Мы-то понимаем, что бог молчит только потому, что его нет. Но если молчит человек, то уж это действительно кошмарно, некрасиво и, конечно, не имеет никакого отношения к истине, к заботе об истине, о добре и о красоте. Как и истерическое визжание, как и надрывный крик…
Человек… А точнее, человеки в их взаимных, исторически сложившихся, как выражается наука, отношениях [309] друг к другу и к природе. То самое «одно и то же», что пытается выразить и осознать себя в «трех разных способах выражения» — рассмотреть самого себя в зеркале науки, в зеркале искусства и в зеркале нравственных критериев.
Конечно, ни в одном из этих зеркал Человек не может рассмотреть себя во всей своей конкретной полноте. В каждом из них он отражается лишь односторонне — абстрактно. И всё же во всех трех зеркалах отражается именно он — один и тот же.
И если три разных изображения одного и того же оказываются настолько одно на другое непохожими, что жуть берет, если то, что в одном зеркале отражается как красота, в другом предстает как ложь и зло; и, с другой стороны, глянешь в одно зеркало — на тебя глядит истина, а в другое — глядит на тебя звериный и злобный оскал безобразия, — то не надо на зеркало пенять. Лучше на себя оборотиться. Зеркала подлинной науки, подлинного искусства и подлинной нравственности, отшлифованные тысячелетним трудом людей, по праву носивших имя человека, не лгут. Лгут только мутные зеркала мнимого искусства, превращающие безобразие в красоту, а красоту — в безобразие.
И если уж ты оказался в ситуации, когда одно и то же предстает в одном зеркале — истинным, а в другом — безобразным и злым, то это свидетельствует лишь о трагическом действительном разладе в самой «сущности» смотрящегося в них человека. В «совокупности» общественных отношений. Это значит, что смотрящийся в зеркало науки человек на самом деле не обладает полной истиной, а обладает лишь частичной.
И если он упрямо принимает эту неполную, абстрактную и ущербную истину за полную и вполне достаточную, то эту его иллюзию и обнаруживает зеркало искусства. Ибо в этом зеркале ущербно-однобокий уродец никогда не отразится в виде Аполлона, а отразится в виде головастика, в виде Мозга на паучьих ножках. И наоборот, Аполлон по внешности в зеркале науки может увидеть себя как безмозглого тупицу.

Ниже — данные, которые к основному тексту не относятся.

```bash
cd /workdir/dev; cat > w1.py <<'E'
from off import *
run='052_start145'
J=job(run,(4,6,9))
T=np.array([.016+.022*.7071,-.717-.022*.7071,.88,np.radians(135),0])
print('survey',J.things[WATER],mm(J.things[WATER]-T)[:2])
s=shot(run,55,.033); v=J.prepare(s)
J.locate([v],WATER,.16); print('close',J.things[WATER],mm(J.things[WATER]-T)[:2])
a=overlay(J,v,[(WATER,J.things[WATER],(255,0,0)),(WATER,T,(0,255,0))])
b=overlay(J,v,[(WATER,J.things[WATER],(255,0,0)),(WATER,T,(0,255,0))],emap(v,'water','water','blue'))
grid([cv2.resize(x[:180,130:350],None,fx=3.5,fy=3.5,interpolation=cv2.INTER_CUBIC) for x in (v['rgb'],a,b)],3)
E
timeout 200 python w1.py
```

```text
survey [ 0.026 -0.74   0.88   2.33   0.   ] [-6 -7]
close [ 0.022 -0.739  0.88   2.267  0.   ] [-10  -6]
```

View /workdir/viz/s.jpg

А это уж никак не Аполлон. Мнимый Аполлон, мнимая, фальшивая красота.
Так что трагическое расхождение между тремя разными способами выражения одного и того же — это только индикатор, показывающий, что реальный человек, в них глядящийся, не обладает полной истиной именно [310] потому, что он некрасив и недобр. Или ежели он отражается там уродливым злодеем, то это значит, что истина, которой он обладает, неполна и требует каких-то существенных уточнений, хотя и кажется ему достаточной и полновесной. Если бы она и в самом деле была такой, человек отразился бы в зеркале искусства прекрасным, а в зеркале моральных критериев — добрым. Нет этого — значит, и истины у него подлинной нет. А есть только мнимая.
Посему и надо полагать, что умный злодей — это недостаточно умный человек, что красивый злодей — лишь мнимо красивый, а на деле отвратительно безобразный человек — та или иная разновидность Джеймса Бонда.

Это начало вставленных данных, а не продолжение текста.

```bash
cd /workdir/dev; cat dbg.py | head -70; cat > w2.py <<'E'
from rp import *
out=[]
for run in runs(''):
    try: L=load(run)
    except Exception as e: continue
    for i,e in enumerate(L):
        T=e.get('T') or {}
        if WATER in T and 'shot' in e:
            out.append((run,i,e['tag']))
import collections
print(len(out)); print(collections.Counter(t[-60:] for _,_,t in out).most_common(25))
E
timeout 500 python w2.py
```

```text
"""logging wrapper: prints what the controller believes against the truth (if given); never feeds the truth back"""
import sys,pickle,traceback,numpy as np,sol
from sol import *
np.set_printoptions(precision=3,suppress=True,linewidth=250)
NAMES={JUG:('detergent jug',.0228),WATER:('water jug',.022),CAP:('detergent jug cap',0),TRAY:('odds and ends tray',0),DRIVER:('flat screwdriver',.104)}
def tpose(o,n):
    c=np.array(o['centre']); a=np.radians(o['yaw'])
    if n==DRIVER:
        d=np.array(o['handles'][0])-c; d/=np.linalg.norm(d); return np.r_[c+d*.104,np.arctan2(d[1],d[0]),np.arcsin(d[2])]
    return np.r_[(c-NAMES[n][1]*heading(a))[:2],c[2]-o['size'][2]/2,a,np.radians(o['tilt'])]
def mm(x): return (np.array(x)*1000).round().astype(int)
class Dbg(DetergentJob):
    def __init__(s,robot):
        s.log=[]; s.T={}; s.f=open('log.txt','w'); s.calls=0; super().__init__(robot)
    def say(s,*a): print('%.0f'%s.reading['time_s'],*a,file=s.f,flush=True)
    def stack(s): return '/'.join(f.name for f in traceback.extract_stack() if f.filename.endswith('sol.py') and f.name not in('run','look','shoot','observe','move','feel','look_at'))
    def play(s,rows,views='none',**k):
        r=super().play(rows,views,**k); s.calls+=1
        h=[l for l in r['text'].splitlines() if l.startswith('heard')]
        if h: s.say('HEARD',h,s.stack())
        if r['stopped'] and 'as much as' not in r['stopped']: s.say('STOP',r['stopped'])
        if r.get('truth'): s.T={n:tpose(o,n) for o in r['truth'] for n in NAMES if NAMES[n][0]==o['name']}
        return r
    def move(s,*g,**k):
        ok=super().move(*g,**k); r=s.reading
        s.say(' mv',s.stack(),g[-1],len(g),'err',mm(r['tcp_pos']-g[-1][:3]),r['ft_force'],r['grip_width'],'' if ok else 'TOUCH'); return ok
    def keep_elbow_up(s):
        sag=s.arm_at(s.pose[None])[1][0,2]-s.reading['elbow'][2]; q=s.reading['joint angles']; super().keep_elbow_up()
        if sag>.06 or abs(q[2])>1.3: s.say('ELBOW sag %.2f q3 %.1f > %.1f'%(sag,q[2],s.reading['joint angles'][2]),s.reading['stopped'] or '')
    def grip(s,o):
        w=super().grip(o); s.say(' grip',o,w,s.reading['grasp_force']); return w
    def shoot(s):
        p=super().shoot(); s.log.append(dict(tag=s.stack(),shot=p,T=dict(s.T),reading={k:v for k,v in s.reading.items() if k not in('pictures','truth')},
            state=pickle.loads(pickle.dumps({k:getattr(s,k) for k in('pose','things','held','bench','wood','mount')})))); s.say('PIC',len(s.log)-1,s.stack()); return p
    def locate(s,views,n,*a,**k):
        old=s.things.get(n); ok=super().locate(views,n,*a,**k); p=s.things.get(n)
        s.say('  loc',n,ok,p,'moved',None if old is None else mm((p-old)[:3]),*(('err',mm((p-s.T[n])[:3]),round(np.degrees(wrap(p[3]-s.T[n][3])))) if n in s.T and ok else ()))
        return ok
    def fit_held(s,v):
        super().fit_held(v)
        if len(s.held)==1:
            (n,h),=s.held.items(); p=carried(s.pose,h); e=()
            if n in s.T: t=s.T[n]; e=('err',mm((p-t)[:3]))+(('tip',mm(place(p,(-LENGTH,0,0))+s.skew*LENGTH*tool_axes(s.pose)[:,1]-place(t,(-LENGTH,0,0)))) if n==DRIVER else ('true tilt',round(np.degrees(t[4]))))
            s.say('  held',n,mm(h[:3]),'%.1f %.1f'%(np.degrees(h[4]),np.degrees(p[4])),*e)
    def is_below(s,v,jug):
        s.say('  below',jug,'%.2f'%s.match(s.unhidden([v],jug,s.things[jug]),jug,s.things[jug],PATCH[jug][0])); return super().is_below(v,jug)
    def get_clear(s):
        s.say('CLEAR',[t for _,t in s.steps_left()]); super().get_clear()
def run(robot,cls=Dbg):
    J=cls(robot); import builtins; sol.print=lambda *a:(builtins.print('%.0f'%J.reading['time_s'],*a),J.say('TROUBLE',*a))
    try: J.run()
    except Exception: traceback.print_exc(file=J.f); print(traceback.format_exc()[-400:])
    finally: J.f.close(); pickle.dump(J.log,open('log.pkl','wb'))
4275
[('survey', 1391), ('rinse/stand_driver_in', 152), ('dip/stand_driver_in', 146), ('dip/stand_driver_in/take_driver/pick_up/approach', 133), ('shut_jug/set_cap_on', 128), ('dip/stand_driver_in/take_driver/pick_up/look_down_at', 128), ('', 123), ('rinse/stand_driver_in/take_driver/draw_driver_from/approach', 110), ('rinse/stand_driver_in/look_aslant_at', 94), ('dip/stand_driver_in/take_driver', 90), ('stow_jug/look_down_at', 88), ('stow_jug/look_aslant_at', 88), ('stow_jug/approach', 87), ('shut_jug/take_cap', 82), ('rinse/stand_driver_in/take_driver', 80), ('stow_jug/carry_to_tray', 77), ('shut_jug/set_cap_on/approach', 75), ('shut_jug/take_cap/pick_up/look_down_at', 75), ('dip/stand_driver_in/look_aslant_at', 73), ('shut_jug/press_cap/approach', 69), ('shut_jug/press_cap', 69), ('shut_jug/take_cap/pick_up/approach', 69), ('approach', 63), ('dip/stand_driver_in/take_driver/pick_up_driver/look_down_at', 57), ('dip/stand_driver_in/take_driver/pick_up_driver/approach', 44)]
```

И попытки превращать отвратительного злодея в эстетически привлекательный персонаж — это попытки не только гнусные с нравственной точки зрения, но и эстетически невыполнимые, не могущие выдать произведение подлинного искусства. За это ручается наука, а не только практика самого подлинного искусства в его борьбе с искусством фальшивым, превращающим белое в черное, а черное в белое, тупого убийцу — в иконописный лик, а доброго и умного человека — в жалкое посмешище.
Всё это и нужно, по-видимому, учитывать, рассуждая об искусстве «нравственном и безнравственном».